Cape Town Art Fair: A report from Pavillon 54

March 3, 2023
Cape Town Art Fair: A report from Pavillon 54

Celebrating a decade of contemporary South African art, Investec Cape Town opened its doors for its tenth edition. From modest beginnings, it is now generally acknowledged as the largest international contemporary art fair in Africa. The fair focused on the concept of time —  the theme was broad, appropriately so as time is all-encompassing of ideas about the past, present, and future as well as the ever-important concept of change that comes with time. The tenth-anniversary timing for this theme was also appropriate. The fair reached its ten-year height, boasting 25 000 visitors, 106 exhibitors from 18 different countries, and 337 artists; it was the fair's largest-ever edition.


To accompany this larger-than-ever, birthday-bash edition, were some spectacular highlights that are worth celebrating especially because this fair has much to teach other fairs on the continent. 


Tomorrows/Todays


Tomorrows/Todays is a curated section of solo presentations by artists set to be tomorrow’s leading names. In this iteration of the fair, Talia Ramkilawan won the prize together with BKhz Gallery for her presentation titled “Looking at the Same Moon”. Using the techniques of rug-hooking and sewing, her textiles address her experience with South African Indian identity, culture, and trauma.



Talia Ramkilawan, Love me harder, 2023, Wool and cloth on Hessian, 89 x 65cm. Image courtesy of BKhz Gallery



Co-curated by Natasha Becker and Dr.
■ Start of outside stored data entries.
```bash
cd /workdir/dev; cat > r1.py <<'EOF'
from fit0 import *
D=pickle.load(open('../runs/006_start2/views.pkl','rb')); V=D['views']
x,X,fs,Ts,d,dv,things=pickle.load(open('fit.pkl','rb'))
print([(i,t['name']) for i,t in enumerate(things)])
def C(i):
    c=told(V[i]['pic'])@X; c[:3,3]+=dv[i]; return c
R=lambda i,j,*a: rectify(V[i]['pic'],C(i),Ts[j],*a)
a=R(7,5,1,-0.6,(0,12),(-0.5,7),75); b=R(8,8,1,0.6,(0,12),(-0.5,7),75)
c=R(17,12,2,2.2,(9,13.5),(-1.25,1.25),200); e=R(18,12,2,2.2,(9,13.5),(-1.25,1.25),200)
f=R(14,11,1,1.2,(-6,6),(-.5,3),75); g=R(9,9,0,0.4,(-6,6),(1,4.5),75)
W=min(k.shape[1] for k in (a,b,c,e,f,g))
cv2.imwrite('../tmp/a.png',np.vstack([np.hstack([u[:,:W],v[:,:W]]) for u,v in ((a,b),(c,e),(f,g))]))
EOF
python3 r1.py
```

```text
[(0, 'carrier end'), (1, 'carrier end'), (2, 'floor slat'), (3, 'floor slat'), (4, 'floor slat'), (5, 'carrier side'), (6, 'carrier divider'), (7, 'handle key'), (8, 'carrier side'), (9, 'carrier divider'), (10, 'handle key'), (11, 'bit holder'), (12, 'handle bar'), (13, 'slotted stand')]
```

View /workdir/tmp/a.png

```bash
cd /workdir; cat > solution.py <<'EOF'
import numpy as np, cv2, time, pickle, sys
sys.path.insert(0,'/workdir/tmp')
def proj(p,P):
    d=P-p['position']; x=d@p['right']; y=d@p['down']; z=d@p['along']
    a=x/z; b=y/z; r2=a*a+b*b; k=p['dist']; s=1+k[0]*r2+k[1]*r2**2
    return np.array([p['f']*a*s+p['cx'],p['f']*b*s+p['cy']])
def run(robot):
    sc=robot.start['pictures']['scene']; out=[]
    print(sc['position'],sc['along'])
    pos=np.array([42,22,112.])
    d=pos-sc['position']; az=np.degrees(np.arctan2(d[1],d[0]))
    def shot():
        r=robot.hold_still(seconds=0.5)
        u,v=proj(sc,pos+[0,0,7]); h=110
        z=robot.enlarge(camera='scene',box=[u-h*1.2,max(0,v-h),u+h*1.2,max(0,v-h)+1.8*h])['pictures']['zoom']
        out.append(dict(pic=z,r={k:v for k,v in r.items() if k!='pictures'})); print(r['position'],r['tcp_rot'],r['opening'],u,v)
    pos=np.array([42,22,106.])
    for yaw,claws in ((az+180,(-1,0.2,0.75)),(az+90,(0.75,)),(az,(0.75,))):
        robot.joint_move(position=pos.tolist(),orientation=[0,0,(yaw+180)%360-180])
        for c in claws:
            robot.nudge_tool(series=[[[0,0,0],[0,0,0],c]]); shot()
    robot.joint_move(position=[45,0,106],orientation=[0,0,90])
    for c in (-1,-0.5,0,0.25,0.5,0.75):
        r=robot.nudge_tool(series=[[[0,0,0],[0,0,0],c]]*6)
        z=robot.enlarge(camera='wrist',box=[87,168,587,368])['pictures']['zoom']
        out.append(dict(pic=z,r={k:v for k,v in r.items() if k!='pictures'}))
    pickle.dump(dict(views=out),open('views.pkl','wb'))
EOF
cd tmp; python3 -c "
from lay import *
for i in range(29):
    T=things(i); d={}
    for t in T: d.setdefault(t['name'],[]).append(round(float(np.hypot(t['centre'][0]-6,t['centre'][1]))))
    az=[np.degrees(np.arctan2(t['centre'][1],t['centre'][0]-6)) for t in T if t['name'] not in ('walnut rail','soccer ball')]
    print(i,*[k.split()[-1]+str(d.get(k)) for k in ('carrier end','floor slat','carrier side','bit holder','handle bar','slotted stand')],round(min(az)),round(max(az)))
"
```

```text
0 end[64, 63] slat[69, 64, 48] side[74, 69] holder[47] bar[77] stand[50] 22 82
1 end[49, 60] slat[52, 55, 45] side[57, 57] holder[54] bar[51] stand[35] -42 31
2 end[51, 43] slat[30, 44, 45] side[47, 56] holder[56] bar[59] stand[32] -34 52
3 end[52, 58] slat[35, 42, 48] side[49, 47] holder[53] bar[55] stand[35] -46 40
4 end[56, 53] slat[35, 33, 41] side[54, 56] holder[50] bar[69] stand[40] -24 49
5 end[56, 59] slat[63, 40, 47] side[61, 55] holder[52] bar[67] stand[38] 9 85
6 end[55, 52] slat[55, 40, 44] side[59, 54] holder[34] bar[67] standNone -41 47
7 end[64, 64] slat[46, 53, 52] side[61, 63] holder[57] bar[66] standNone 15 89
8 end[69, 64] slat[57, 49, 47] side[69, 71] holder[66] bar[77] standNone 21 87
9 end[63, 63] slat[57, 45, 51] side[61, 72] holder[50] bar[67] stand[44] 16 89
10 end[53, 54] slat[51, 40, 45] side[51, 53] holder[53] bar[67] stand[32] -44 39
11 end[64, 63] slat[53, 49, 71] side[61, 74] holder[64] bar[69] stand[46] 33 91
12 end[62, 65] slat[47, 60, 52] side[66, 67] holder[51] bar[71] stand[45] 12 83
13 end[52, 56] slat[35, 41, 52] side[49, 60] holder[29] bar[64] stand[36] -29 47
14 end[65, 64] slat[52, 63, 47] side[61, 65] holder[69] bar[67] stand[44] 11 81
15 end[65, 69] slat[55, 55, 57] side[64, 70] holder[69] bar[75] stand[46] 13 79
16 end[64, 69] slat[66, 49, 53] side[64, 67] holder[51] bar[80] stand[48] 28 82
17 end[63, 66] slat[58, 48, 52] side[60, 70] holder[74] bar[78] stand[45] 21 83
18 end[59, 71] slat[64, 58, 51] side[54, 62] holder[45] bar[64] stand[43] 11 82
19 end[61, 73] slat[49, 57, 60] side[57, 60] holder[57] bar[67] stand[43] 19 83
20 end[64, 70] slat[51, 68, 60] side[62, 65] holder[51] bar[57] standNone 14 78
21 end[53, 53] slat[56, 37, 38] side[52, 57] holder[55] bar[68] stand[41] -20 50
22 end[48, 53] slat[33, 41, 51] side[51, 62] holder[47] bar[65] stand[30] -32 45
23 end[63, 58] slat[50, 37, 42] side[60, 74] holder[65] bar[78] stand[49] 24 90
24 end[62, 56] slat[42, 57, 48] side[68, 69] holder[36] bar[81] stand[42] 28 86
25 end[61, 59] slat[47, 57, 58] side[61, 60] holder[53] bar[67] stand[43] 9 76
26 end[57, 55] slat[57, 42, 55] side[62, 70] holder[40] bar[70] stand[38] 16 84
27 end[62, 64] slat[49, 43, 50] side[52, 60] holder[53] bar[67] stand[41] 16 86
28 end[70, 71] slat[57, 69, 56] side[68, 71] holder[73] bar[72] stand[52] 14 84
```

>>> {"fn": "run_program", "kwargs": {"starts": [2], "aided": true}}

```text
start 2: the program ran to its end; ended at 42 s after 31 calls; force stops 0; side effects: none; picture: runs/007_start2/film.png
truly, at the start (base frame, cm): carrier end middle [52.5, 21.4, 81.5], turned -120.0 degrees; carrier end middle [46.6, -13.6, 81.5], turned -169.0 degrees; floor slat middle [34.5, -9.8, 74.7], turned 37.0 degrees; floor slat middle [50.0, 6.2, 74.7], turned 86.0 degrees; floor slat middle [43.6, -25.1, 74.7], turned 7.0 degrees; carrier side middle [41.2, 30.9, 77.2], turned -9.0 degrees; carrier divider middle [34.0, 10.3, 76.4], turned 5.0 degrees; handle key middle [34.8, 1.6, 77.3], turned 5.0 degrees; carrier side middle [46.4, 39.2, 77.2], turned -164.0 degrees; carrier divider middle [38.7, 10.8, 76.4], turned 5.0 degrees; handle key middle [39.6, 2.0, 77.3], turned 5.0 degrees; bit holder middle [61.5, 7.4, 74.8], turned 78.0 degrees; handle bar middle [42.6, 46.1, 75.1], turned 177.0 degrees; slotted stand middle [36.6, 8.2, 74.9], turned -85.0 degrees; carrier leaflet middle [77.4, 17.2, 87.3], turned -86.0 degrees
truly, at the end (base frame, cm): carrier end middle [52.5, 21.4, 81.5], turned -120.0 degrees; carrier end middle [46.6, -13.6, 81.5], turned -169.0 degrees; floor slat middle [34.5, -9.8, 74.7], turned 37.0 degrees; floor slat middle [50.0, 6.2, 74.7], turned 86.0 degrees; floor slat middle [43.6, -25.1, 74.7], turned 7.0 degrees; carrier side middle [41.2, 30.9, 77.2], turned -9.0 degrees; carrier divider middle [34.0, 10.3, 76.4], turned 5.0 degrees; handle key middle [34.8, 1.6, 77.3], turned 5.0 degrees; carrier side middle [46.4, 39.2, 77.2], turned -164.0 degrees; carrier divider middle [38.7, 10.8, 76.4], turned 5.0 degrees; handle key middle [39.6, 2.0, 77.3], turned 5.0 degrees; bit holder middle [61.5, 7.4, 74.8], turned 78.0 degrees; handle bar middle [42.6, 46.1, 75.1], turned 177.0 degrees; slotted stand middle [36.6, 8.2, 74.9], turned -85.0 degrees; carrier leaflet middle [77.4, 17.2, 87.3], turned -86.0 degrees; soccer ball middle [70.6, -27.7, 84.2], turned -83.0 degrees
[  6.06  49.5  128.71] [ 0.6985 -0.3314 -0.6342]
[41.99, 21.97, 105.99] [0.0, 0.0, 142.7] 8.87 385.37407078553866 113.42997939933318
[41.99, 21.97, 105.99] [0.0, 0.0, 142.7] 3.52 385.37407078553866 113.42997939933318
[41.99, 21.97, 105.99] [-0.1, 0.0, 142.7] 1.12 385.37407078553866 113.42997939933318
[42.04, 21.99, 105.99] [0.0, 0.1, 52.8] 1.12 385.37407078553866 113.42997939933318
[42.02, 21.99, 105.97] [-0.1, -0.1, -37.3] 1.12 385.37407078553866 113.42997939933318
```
Mariella Franzoni, the 2023 Tomorrows/Today section is titled “In and Out of Time”: a homage to the renowned African-American poet Maya Angelou’s touching poem about everlasting love and suffering. The poet writes:


“I was always yours to have.

You were always mine.

We have loved each other in and out of time.”


This section is certainly a highlight of the fair, it spotlights 10 emerging artists and creates strong visibility for the work of the artists it showcases. The list of prizewinners is impressive — Troy Makaza, Bonolo Kavula, and Usha Seejarim among others. Awards of this nature are an important addition to any fair, as ICTAF has shown, many earlier prizewinners are now prominent members of the international art scene.



RESERVOIR projects at Investec Cape Town Art Fair. Image courtesy of RESERVOIR projects.



The fair organisers gave an honorable mention to Zimbabwean-born artist, Micha Serraf. Already an award-winning, concept-based photographer, Serraf’s work explores fashion, social consciousness, and conceptual portraiture. He examines the construction and deconstruction of identity, belonging, Blackness, and masculinity through his photography.



Technology and art


Returning for just a second year was the “ALT” section of the fair. Dedicated to alternative booth formats and exhibitions that reflect how technological change impacts the art world, non-traditional galleries dominated this section. Showing 

digital and technology-based projects that offer a fresh interpretation of the anti-booth this section included shows from Church Projects, Bubblegum Gallery, and RESERVOIR projects. In this section artists such as Inga Somdyala, Yonela Mkoba, and Golden Dean.



Investec Cape Town Art Fair (ICTAF), 2022. Image courtesy of ICTAF



This section of the fair gives way to projects that may not necessarily always make it to the exhibition floor, it allows young, non-traditional exhibitors to showcase their artists in a nonconventional way and encourages dialogues on representation and physical versus virtual connection. 



The City


This fair is interesting not only in how it celebrates art or exhibits art, but how it connects to the city, Cape Town in the days and weeks around the fair — through local institutions, artists, and bolstering the existing frameworks. The fair included studio visits in gallery spaces within the city such as Penny Siopis at Stevenson, Sue Williamson and Misheck Masamvu at Goodman Gallery, and Jody Paulsen at SMAC — all of which were booked out.


Norval Foundation showed a retrospective exhibition by respected South African artist Bearnie Searle highlighting the artist's internationally renowned video work. At A4 Arts Foundation — an arts education, incubator, and project space in the city — curator Josh Ginsberg put together an intellectually engaging and cleverly conceived international group show called “The Future is Behind Us”. Strauss & Co warmed their new auction house in Woodstock with a pan-African auction, “Curatorial Voices: Modern and Contemporary Art from Africa”, which features art by pioneering modernist and trailblazing contemporary artists from important art centres in the Democratic Republic of the Congo, Egypt, Kenya, Zimbabwe, and South Africa.

 

 

“The Future is Behind Us” curated by Josh Ginsberg at A4 Arts Foundation. Image courtesy A4



Not only do fair visitors get a chance to visit spaces outside the fair, but other art spaces in the city get to plug into the heartbeat of the fair and benefit, art fair organisers in any city would do well to connect the city to the fair in this way.